Cuando la contrarrevolución cubana sentencia que el marxismo equivale inexorablemente a la represión de los derechos individuales, cabe recordarle la siguiente frase escrita por la dirigente comunista Rosa Luxemburgo: La libertad sólo para los que apoyan al gobierno, sólo para los miembros de un partido (por numeroso que este sea) no es libertad en absoluto. La libertad es siempre y exclusivamente libertad para el que piensa de manera diferente.

¿Qué podrán decir los censores cuando leen las críticas que lanza Rosa Luxemburgo a Lenin, llamando a la libertad de expresión, reunión y alertando acerca de la concentración de poder del Partido o, peor aún, del Comité Central? ¿Qué dirá la derecha cuando ve a sus reclamos empuñados por una comunista quien era enemiga acérrima del capitalismo?

Hoy en Cuba, la fundadora del Partido Comunista Alemán nos es útil incluso para desmontar la mediocridad de quienes se dedican a alabar a la dirigencia y perseguir el pensamiento autónomo. A esos tristes personajillos se les fulmina recordándoles la siguiente frase de Rosa: “lo que podrá sacar a la luz los tesoros de las experiencias y las enseñanzas no será la apología acrítica sino la crítica penetrante y reflexiva”.

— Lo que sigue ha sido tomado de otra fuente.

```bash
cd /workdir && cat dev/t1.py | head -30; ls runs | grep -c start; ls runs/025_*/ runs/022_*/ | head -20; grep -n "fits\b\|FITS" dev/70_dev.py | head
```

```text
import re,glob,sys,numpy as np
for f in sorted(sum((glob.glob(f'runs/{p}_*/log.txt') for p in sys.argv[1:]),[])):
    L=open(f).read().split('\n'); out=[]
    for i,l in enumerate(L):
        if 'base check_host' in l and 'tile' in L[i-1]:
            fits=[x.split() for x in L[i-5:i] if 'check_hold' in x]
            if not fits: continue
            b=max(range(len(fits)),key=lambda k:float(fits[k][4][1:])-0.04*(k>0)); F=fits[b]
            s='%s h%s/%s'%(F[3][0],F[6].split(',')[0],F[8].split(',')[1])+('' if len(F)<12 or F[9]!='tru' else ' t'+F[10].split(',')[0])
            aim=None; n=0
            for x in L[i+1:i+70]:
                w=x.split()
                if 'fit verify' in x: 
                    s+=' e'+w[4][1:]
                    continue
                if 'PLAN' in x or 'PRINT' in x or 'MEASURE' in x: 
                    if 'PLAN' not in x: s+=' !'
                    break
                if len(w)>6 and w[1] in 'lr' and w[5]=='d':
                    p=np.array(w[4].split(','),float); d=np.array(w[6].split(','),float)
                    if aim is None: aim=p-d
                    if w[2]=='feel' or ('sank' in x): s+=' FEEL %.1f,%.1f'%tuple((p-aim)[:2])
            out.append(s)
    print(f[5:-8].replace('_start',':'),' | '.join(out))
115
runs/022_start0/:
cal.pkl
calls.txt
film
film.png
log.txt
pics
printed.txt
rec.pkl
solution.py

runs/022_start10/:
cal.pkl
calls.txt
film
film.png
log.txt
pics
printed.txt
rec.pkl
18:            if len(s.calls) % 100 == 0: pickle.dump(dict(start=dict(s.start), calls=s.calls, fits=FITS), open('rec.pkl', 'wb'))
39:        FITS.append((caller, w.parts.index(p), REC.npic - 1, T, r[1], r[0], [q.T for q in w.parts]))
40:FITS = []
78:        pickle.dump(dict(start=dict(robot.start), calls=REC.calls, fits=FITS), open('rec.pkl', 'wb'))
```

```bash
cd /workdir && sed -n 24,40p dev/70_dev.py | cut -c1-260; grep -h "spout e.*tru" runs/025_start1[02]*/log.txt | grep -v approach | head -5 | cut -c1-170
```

Este 5 de marzo, Rosa Luxemburgo cumple 150 años. Un aura revolucionaria la ungió desde su nacimiento: vino al mundo a solo 13 días del triunfo de la Comuna de París. Después de fallecer, su espíritu liberador pareciera que siguió castigando a los totalitarismos: un 5 de marzo, pero 83 años después fallecía Stalin. Los médicos soviéticos temieron atender a Stalin cuando este agonizaba, sufriendo así un lento y doloroso final. Los obreros alemanes se negaban a creer la muerte de Rosa y creían que ella pronto saldría de la clandestinidad. 

Ya es hora que la clase trabajadora cubana acceda de manera masiva a los textos de esta lideresa comunista, tanto como para enfrentar a la censura como para frenar el empuje de la derecha. Divulgar en Cuba la obra de Rosa Luxemburgo es una tarea de urgencia revolucionaria y el mejor homenaje que se le puede rendir.

*Christia Jaimovich, estudiante cubana de origen judío especializada en la filosofía de Walter Benjamin. Cursa sus estudios pregrados en la Universidad de Oriente, Santiago de Cuba.